How a Small Business Learned from Families Staying at a Ronald McDonald House and Improved Product Along the Way

Lion Cub’s Cookies started out by donating experimental products to the House and is now donating 20% of revenue from first Wednesday sales to RMHC.

By Rick Shepherd, former Family Services Manager, and current Communications Manager, RMHC of Central Ohio

We’re getting into a special time of year for the Ronald McDonald House. Autumn means the start of the giving season, when our community really shows the love for fellow humans that they may never meet…the families needing to stay with us. Not just families that have to be here during the holidays, but for families that stay with us throughout the year. It’s a time when we’re thankful for our own families and good health. So, it seems like no coincidence that one little Columbus company that makes big cookies would have started in a family kitchen as Bradley Kaplan’s contribution to his family’s thanksgiving dinner. His cookies got rave reviews from his family and that’s when Bradley, (who says his dad would call him a lion cub), tells us he decided he was going to be a cookie baker.

I remember meeting this young man with a big dream for making big cookies when I was working second shift at the House front desk as a family services manager. He was just starting to learn the process of mass-producing cookies at The Food Fort, a shared space near to the House that has commercial kitchens, ovens, freezers, and refrigerators where future food service entrepreneurs like him could hone their skills. He would come in to donate big boxes of cookies for our families, arriving just after dark and just before we would stop accepting in-kind drop-off donations for the day. (He still has the same car seen in the video below!) The families would get so excited trying out the latest batch of these mountainous cookies!

How wonderful to think about the fresh baked love he shared with our families as he was trying to perfect his product, and the love they returned to him by giving the House staff feedback on his latest creations, which we could then pass on to Bradley so he could use any loving criticism received to bake even more love into the next batch for even better products. He could say his hometown product was baked with the love from his family to start and finished with the love of feedback from families from all over the world.
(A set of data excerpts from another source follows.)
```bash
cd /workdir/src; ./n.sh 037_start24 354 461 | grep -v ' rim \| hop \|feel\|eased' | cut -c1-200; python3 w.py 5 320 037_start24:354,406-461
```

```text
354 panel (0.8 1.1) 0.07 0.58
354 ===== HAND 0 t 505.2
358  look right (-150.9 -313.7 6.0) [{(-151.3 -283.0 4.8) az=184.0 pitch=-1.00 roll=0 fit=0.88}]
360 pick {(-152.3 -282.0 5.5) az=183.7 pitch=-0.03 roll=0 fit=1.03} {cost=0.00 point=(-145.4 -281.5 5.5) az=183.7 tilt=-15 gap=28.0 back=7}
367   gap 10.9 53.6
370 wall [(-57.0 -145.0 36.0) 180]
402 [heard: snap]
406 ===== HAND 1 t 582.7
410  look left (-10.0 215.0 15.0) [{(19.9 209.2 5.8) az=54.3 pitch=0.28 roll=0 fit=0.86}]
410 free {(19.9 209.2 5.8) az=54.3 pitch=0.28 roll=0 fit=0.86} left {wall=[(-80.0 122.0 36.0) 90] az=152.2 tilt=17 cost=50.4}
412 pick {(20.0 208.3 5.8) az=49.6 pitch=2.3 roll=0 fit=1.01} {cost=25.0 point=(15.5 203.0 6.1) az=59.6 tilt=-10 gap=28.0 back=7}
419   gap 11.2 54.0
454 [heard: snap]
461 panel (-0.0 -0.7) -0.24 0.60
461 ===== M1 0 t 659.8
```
It is often said that when you give of yourself – donating or volunteering – you get back so much more that may not necessarily be tangible, and now it’s been scientifically proven with more than 50 research studies showing those who give are much happier afterwards. It seems especially fulfilling when giving without expecting or getting anything in return. I can often see the donor’s unexpected results firsthand when they help here at our Ronald McDonald House Charities chapter. Not just with individuals, but with the owners and the employees of so many successful businesses that get directly involved with our chapter too. Whether it’s supporting fundraising events with donations of products and services or encouraging staff to volunteer by giving them paid time off to do so or even matching their team’s hours of volunteer time with a monetary donation.

As we roll into the season of thankfulness, Bradley says he has much to be thankful for in 2023, not the least of which includes his 30+ staff members at his current Grandview location, and the support he got from the community for the expansion of his business to include a new location in Worthington, Ohio. So, for this season of thanks and giving, he’s giving back to the House that helped him start it all. Over the next three months, Lion Cub’s Cookies will be donating 20% of sales on the first Wednesday of October, November and December to RMHC of Central Ohio, helping the House that kept those families close to their hospitalized kids that helped him, whether they knew it or not.